君の名は。

2016.12.08 15:20|映画

君の名は


飛ぶ鳥を落とす勢いで話題をさらっている本作です。新海さんの映画は過去に2本観ています。(「言の葉の庭」「雲の向こう約束の場所」の感想は←)

DVDレンタルしようと思っていましたが、夫の観たいという強い要望とこれだけ今の日本人を感動させる物を確かめたいという理由で誘いに乗りました。

観終わり、えらく感動してポスターまで購入する夫に少々遠慮してツッコミは敢えて抑え気味に、「思ったほど悪くはない映画だったね」と一言。

一応、冒頭から掴みは良く飽きずに最後まで楽しませてもらえました。ラストのもたもた感は感じたけど。

さすがに影像は繊細で美しく、初めて聴いたRADWIMPSの音楽もばっちり。(大好きなBUMP OF CHICKENに似た声質!)

だけどさほど心に響いてこない・・・。決してアニメだからではない。「時をかける少女」や「サマーウォーズ」などの、使い古された色々な種を素にしてつなぎ合わせてできている感が拭えなかった。震撼させた東日本大震災、絆のような”組み紐”は赤い糸伝説を連想させる、彗星の衝突、都会と過疎に瀕する田舎で暮らす若者たちの現状。もし、あの時にタイムスリップできたら救えた人々がいたはずだという願いを、本作に叶えてもらったのではないだろうか。それが観客の心をぎゅっと掴んだのかもしれない・・・。

ありとあらゆる要素が、老若男女に受け入れられる仕掛けがたくさん散りばめられていたと思う。

先日ラジオで新海監督が国文学専攻だったと知り、なるほど「言の葉の庭」や本作でも古典の授業の描写があったのかと肯けました。(古典の先生は雪乃先生とだぶりました・・・)

ティアマト彗星落下前日に三つ葉が瀧に会おうと上京した時、どうして瀧は気づかなかったのかと???

その疑問が、時系列が整理してあり二人の入れ替わりには三年間のラグがあるというレビューを読んで参考になりました。


and一晩寝て思い出した感想。

3つの作品を通して、未成年である主人公の子らの両親はすべて登場していない。

母親が亡くなった後父親も家を出て、三つ葉は妹と一緒に祖母の元で暮らしている。瀧は兄と2人暮らし。(兄ではなく父だったらしい。それぐらいに私にとっては父親然としてうつらなかった)彼らを取り巻く友人らとの関係は良好だが、三つ葉の父親とは微妙。

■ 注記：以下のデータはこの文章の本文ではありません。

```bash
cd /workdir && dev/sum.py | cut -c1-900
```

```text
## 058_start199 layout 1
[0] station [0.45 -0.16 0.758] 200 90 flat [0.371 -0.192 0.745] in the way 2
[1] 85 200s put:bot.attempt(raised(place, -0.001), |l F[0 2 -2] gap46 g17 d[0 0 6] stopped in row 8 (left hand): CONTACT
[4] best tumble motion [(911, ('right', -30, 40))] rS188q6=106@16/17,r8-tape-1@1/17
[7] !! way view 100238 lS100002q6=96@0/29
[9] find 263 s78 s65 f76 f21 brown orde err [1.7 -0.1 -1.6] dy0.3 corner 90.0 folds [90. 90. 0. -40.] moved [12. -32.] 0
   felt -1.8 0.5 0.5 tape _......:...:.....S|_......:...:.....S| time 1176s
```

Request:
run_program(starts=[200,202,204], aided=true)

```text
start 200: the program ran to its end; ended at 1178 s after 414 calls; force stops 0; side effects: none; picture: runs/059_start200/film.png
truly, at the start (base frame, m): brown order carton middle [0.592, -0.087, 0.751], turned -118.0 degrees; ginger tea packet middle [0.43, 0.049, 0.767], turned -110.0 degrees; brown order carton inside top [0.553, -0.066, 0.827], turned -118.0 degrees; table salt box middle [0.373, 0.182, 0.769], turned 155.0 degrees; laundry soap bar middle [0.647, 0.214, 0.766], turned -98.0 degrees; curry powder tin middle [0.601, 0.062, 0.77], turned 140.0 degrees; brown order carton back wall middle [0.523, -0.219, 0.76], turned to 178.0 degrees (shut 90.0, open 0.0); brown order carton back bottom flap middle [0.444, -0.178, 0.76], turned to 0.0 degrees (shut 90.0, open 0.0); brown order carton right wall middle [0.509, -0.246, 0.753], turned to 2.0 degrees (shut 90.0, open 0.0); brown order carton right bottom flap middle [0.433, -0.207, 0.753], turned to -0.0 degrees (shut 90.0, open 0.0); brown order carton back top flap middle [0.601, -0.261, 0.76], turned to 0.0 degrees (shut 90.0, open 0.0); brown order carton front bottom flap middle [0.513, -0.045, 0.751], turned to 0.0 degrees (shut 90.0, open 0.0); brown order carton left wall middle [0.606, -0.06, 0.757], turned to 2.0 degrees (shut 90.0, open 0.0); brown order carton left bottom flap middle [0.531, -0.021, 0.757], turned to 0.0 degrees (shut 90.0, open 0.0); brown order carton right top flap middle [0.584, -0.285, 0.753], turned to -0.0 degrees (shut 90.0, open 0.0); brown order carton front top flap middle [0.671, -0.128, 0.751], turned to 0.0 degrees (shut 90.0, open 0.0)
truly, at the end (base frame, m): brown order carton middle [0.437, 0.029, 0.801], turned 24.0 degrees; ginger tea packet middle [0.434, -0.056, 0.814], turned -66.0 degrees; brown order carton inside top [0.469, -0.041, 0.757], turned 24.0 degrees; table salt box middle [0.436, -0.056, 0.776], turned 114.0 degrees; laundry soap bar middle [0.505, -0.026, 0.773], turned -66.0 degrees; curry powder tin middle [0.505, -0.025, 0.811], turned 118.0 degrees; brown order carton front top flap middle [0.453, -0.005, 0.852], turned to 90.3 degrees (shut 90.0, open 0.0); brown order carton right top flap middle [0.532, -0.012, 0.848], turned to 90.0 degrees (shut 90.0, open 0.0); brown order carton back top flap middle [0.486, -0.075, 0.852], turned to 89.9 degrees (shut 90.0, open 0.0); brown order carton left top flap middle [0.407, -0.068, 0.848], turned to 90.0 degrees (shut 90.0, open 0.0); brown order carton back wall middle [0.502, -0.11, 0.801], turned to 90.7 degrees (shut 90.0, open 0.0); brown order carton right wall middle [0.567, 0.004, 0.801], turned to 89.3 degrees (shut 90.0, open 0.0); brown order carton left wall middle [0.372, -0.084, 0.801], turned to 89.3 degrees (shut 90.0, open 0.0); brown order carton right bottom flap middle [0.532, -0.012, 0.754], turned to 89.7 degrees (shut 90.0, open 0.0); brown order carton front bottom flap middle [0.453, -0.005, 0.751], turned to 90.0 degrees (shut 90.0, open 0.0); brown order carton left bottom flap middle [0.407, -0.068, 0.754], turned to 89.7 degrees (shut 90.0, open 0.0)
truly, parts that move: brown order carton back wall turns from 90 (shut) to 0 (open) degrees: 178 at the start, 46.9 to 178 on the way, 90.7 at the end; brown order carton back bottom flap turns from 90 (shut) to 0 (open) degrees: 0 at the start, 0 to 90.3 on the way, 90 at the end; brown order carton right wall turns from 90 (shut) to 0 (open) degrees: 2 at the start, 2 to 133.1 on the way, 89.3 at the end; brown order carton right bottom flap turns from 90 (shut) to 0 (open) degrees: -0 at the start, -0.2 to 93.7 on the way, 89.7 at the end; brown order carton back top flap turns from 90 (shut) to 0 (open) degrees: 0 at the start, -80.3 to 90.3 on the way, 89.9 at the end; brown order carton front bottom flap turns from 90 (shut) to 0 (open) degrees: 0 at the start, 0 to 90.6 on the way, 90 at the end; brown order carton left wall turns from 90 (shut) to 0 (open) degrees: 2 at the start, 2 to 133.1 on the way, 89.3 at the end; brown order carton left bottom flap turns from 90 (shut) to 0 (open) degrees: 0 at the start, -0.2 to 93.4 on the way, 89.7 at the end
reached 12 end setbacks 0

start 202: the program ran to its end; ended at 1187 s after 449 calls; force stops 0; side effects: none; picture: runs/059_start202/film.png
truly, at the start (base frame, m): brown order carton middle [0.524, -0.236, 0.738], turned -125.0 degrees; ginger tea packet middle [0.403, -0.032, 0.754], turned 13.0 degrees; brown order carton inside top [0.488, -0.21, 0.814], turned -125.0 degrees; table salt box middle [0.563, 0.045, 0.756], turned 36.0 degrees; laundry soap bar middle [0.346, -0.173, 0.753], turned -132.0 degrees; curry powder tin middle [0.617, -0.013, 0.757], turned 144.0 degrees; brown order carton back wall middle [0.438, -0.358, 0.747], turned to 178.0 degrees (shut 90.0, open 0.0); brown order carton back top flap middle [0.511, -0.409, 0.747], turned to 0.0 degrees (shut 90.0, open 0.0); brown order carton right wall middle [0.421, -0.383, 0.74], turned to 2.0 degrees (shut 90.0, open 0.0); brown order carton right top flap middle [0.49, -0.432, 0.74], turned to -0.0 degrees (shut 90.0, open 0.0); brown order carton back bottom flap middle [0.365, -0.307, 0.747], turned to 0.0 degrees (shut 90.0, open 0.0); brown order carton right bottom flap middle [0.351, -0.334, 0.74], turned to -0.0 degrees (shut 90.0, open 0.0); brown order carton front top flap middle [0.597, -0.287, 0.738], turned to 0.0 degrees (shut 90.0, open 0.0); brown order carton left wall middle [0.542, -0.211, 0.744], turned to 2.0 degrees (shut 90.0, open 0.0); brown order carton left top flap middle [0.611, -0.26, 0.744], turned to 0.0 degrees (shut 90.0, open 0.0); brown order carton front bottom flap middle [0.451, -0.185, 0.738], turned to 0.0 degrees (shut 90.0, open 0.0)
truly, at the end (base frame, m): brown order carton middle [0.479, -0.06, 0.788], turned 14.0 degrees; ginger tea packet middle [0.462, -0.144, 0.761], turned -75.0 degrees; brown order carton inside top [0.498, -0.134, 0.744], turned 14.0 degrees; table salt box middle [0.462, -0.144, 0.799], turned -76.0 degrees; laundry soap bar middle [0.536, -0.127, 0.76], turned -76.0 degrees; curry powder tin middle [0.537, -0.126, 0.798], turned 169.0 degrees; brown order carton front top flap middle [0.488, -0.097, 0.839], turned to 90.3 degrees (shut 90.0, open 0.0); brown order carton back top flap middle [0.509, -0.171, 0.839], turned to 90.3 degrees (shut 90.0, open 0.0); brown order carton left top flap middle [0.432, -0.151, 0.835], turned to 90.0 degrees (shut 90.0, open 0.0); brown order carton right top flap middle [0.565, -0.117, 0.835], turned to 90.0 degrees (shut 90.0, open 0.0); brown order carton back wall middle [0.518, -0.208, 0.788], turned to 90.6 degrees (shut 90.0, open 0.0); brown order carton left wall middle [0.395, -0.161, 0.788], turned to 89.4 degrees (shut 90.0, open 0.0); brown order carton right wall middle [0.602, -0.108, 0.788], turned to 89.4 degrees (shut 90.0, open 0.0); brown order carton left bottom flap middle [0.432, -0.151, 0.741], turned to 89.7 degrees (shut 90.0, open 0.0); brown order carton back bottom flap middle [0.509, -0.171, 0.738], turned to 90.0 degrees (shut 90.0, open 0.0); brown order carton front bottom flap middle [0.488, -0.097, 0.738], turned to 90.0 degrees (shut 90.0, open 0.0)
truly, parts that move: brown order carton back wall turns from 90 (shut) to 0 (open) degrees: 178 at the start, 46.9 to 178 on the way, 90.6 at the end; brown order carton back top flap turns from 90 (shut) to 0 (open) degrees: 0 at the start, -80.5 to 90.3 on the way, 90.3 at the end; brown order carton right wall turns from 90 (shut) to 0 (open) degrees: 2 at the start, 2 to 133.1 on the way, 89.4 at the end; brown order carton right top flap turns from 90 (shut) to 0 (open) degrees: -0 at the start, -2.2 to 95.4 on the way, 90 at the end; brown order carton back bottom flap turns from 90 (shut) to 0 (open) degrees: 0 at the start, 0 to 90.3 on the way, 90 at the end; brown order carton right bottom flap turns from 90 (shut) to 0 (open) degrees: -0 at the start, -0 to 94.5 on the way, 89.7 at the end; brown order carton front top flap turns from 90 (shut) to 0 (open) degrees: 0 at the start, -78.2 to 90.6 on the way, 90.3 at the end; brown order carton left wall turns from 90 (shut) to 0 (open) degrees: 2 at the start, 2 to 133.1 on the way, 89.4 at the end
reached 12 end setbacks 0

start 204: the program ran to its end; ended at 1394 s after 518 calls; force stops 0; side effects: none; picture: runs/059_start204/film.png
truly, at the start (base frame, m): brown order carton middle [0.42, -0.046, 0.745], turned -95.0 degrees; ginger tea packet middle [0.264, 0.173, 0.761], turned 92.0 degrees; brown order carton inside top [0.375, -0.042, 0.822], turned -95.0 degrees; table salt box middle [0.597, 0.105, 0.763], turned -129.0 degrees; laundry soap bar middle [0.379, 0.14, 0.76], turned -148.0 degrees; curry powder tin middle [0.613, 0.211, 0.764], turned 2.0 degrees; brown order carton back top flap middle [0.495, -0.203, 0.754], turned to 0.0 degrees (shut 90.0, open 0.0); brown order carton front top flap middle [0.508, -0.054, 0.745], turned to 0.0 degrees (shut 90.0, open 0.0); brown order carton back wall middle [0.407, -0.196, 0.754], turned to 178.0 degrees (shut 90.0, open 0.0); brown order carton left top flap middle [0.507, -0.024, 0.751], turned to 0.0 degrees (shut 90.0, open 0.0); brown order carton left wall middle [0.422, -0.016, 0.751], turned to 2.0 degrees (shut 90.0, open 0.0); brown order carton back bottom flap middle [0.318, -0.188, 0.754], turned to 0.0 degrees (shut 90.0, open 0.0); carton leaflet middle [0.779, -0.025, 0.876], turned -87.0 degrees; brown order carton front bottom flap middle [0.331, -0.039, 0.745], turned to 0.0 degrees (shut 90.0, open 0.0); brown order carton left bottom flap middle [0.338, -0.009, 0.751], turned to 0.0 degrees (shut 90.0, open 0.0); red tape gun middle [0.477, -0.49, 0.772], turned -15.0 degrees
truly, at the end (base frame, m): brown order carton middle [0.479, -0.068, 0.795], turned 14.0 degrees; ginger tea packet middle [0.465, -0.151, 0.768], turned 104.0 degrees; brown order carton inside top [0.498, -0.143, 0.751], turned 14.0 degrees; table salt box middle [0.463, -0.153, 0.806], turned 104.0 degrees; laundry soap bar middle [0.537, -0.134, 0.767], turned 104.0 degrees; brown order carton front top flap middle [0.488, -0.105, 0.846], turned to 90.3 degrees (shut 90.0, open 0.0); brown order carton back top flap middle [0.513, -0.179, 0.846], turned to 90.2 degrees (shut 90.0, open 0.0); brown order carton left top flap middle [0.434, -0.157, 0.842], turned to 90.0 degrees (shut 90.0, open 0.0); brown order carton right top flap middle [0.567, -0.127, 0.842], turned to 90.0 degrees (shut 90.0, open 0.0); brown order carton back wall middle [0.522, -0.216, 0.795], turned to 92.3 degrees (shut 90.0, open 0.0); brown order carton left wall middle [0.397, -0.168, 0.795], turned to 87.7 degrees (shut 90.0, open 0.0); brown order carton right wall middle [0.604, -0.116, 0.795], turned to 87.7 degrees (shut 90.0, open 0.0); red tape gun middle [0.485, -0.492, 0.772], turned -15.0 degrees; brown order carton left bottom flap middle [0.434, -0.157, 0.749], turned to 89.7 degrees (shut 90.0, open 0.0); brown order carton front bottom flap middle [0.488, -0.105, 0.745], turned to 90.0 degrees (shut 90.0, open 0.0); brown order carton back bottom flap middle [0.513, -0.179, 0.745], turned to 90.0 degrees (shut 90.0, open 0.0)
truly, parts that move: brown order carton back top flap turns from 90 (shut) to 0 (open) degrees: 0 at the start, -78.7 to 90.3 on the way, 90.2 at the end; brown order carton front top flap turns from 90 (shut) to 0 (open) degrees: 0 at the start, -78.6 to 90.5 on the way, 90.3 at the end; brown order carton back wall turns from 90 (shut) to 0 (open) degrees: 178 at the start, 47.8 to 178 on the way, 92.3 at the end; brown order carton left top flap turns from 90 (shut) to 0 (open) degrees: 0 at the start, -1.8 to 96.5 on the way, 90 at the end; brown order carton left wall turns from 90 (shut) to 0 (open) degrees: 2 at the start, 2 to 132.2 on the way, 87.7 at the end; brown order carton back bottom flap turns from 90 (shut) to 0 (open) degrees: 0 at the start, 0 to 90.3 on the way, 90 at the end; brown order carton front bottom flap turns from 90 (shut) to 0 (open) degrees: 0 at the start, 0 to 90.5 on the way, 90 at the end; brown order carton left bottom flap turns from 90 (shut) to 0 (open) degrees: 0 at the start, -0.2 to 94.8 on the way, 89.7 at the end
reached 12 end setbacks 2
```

監督は現在(いま)の家族関係が機能していないと暗に臭わせているのだろうか?


平成の人心攫う「君の名は。」句点を題に添えて再来


コメント

Re: No title

> 爆笑!この作品、観た印象では男受けのする映画かなと思っています。
> いろいろなコメント、記事を見ても女性の方が醒めてる率が高い気がしています。
> 男子の方が、より単純なロマンチストなんでしょう。(笑)

そうかもしれませんね。
今までの「ブログdeロードショー」でお題になった過去の例でも
同様だったような?

> 音楽もばっちり
> ここは正反対で、この作品唯一の違和感を感じました。
> 僕の好みの問題ですけど。

テレビで宣伝されている時はやかましく感じましたが、映画の中で聴いていると
マッチしていました。
たぶん、声質がファンであるバンプに似ていたからでしょう。

> 色々な種を素にしてつなぎ合わせた
> この部分は、僕がアニメに疎いのが幸いしたかも。

たぶん大方の中年以降観客はそうだろうと思います。

> 「言の葉の庭」といい、この作品といい古語をキーワードに使うのは何でかなと思ってたのですが、漸く納得出来ました。(汗

「言の葉の庭」を鑑賞し何となく予測できました・・・。

> この作品が今年2位かなと思ってたのですが、先日観たインド映画「PK」(「きっと、うまくいく」コンビの新作)が、これの上へ行き更に「この世界の片隅に」がその間に割って入るという嬉しい驚き。

2作とも観たい映画にあげています。実はアニメだったら「この世界の片隅に」をまず観る予定だったのです。
本作を夫に誘われない限り映画館で観るつもりがなかったので、ある意味では良かったです!

兄との同居ではなく父親とだったのでは?と夫からアップ後に言われました。
やはりそうだったのですね!
ご指摘ありがとうございました。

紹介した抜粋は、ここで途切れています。